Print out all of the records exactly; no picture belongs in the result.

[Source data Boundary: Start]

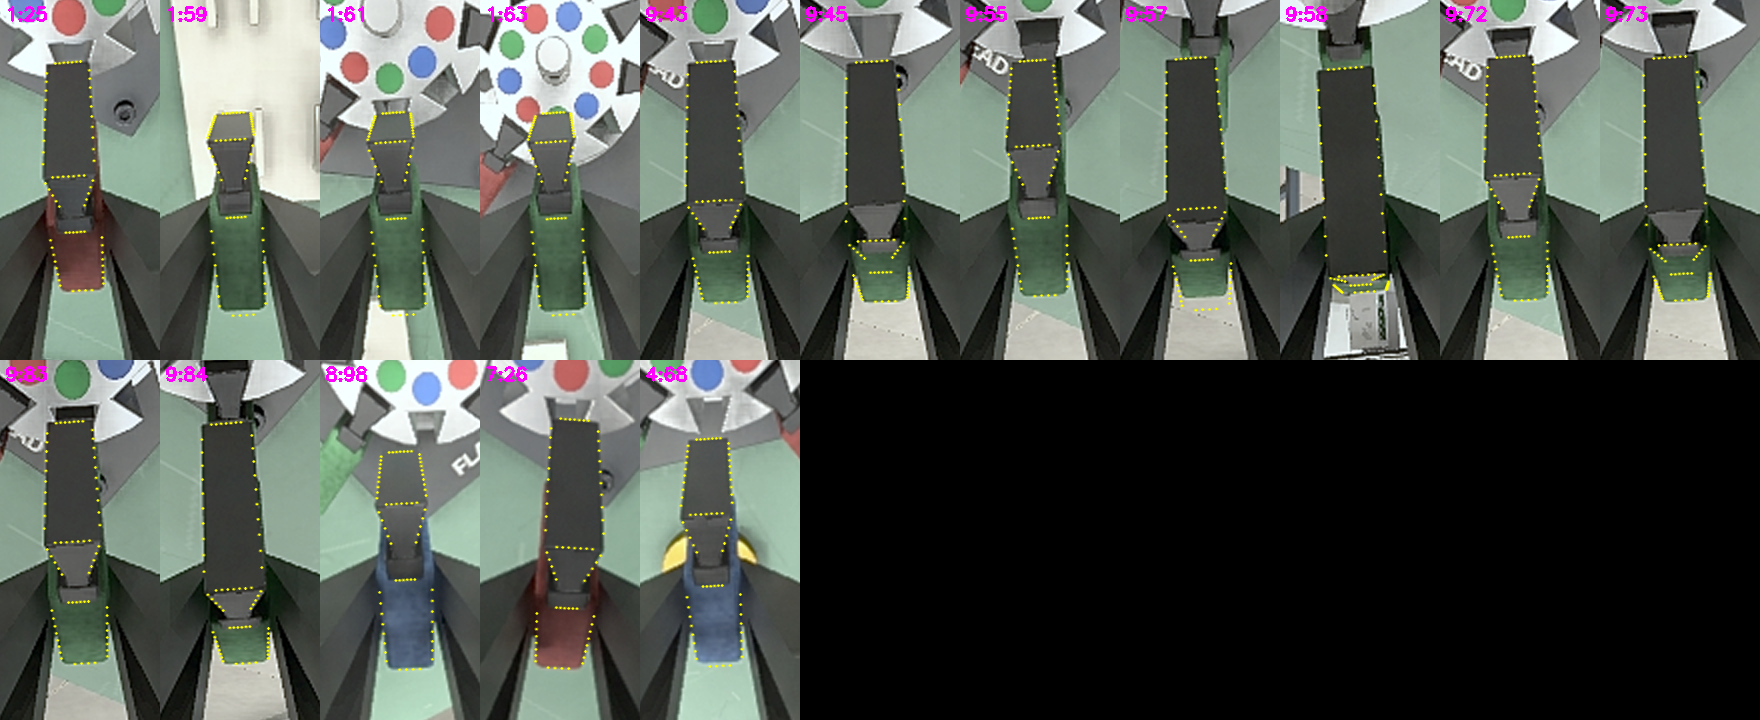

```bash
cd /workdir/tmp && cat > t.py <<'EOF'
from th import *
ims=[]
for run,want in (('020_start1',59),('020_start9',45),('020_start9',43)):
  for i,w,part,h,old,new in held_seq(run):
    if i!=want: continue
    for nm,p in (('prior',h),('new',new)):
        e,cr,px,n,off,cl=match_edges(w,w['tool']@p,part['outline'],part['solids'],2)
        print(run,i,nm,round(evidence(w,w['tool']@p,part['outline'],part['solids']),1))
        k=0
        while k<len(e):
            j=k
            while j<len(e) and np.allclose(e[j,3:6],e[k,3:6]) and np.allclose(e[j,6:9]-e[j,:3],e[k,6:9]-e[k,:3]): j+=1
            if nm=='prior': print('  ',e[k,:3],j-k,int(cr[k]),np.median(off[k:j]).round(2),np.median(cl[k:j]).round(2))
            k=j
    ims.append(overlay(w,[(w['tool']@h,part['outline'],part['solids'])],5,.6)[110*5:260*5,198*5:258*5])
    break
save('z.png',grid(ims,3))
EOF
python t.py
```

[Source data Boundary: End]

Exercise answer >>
```bash
cd /workdir/tmp && cat > t.py <<'EOF'
from th import *
ims=[]
for run,want in (('020_start1',59),('020_start9',45),('020_start9',43)):
  for i,w,part,h,old,new in held_seq(run):
    if i!=want: continue
    for nm,p in (('prior',h),('new',new)):
        e,cr,px,n,off,cl=match_edges(w,w['tool']@p,part['outline'],part['solids'],2)
        print(run,i,nm,round(evidence(w,w['tool']@p,part['outline'],part['solids']),1))
        k=0
        while k<len(e):
            j=k
            while j<len(e) and np.allclose(e[j,3:6],e[k,3:6]) and np.allclose(e[j,6:9]-e[j,:3],e[k,6:9]-e[k,:3]): j+=1
            if nm=='prior': print('  ',e[k,:3],j-k,int(cr[k]),np.median(off[k:j]).round(2),np.median(cl[k:j]).round(2))
            k=j
    ims.append(overlay(w,[(w['tool']@h,part['outline'],part['solids'])],5,.6)[110*5:260*5,198*5:258*5])
    break
save('z.png',grid(ims,3))
EOF
python t.py
```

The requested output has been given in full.